10 Eylül 2017 Pazar

Aras'ın Spor ve Mistisizm Üzerine Bir Sohbetten Sonra Aşkını Kazandığı Hanım




Sıcak sulara uzanır ayakları elleri vardır kollarının bittiği yerde
Sabahları hayat başlar dünya bizim kalmamız gereken yerdir ineriz
Saçları gökyüzüne uzanır sanırım orada dostları var ağlayabilir onlara
O ağladığında buna karşılık üstümüze alkışlarız Roma İmparatorluğu yıkılır

Milattan önce uzandım varmam uzun sürdü dudaklarına ben üzgünüm
Unuttuğum çocuklar var biralar üzerime dökülür seni öpmeyi başarırım
Alkışlara ara verilince kötülere korku veririz kedilere vardır bunun anlamı
İyilere yumruklarım lokum tekmelerim şekerlemedir böyle filmler izleriz

Uçaklara tebrik ederiz üstümüze çok güzel düşerler kış gelince
Bu kış buradan kuşlanır bir kışın kuşlandığı yer tam burasıdır
Sonra sıcaklığın buluşur başının döndüğü hayat denizleriyle
Ben üzüldüğümde kanayan güzel bileklerinle izimiz kalır elbiselerde

O çocuk yanlış koşuyor yağmurlar bu yüzden memleketlenir üst üste
Orospu çocukları gibi severiz birbirimizi madalyalarımız gülmekten
Bu küfürler aslında anlamından ziyade suların üstümüzden geçmesinden
Şimdi dünyanın tüm Mayıs ayları birleşir sen çok daha apartmanlar sevilirsin

Kuş bak ben bu yollardan geldim ölebilirdim mümkün ölmedim
Sana küçük harakiriler biraz da duvara son hız bir şeyler getirdim
Sen neredeyiz onu anlat bu yer bu gök kimin bu üç ton geceler
Ambulanslar ısmarlayalım birbirimize dünya uzun uykusundayken



*Daha önce Diri Ozanlar Derneği'nin üçüncü sayısında yayımlandı


29 Mayıs 2017 Pazartesi

Dünyada, Yani Burada Değil



Bir yere varmıyor. Bu kesin. Yazarların, iyi yazarların tek bir meselesi olur genelde. Her yeni öyküde ya da romanda o meselenin bir çeşitlemesini sunarlar. Jonathan Franzen, Özgürlük kitabında tam 600 sayfa boyunca bir ailenin, böyle bir dünyada varolmaya çalışan aile bireylerinin hikayesini anlatıyor. Özgürlüğün, daha doğrusu özgürlük hissinin ne olduğunu, ona sahip olmanın ne anlama geldiğini ve böyle bir yanılsamaya kapıldığımızda nasıl hayal kırıklıkları yaşayacağımızı…

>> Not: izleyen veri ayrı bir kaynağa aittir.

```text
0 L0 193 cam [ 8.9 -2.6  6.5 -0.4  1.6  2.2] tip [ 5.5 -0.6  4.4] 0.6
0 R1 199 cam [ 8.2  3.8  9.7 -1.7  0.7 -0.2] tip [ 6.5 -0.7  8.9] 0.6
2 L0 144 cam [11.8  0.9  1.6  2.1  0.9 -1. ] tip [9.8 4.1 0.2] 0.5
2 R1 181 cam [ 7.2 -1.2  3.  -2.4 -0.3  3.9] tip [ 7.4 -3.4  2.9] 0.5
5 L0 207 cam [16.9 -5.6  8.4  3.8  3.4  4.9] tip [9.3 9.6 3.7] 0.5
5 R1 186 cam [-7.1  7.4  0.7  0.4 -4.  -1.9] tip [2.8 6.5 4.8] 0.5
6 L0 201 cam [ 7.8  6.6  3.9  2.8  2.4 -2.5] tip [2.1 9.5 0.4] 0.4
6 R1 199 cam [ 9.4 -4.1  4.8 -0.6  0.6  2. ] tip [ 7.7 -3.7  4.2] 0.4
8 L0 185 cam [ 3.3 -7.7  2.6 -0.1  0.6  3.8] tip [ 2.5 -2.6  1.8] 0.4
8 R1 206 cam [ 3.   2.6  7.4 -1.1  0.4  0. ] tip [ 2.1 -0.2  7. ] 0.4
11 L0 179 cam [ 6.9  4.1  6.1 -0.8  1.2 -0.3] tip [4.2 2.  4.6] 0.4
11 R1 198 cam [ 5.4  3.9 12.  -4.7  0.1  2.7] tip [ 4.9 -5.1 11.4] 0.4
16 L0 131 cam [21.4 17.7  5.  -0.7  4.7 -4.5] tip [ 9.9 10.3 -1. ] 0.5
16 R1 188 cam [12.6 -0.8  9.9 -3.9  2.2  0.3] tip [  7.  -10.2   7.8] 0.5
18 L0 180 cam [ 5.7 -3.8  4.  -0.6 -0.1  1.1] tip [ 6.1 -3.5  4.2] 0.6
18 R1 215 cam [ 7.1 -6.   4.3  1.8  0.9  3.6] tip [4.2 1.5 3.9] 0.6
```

Sonuç aynı: Bir yere varmıyor. Elbette özgürleşmeliyiz. Ta ki özgürleşmenin asıl mesele olmadığını anlayana kadar. Her gün kalkıyor, yürüyor ve mahvoluyoruz. Kitapta belki de bu güneşin altındaki insanlar arasında olabilecek her şey, her nokta ele alınıyor. Mutluluklar, umutlar, beklentiler ve acılar. Ama bir yere varmıyor. Çünkü dünyadayız. Yani burada değil. Dünyada. Bu kolay atlatılabilecek bir şey değil. Jonathan Franzen da atlatamıyor. Yoksa insan neden 600 sayfalık bir kitap yazar ki?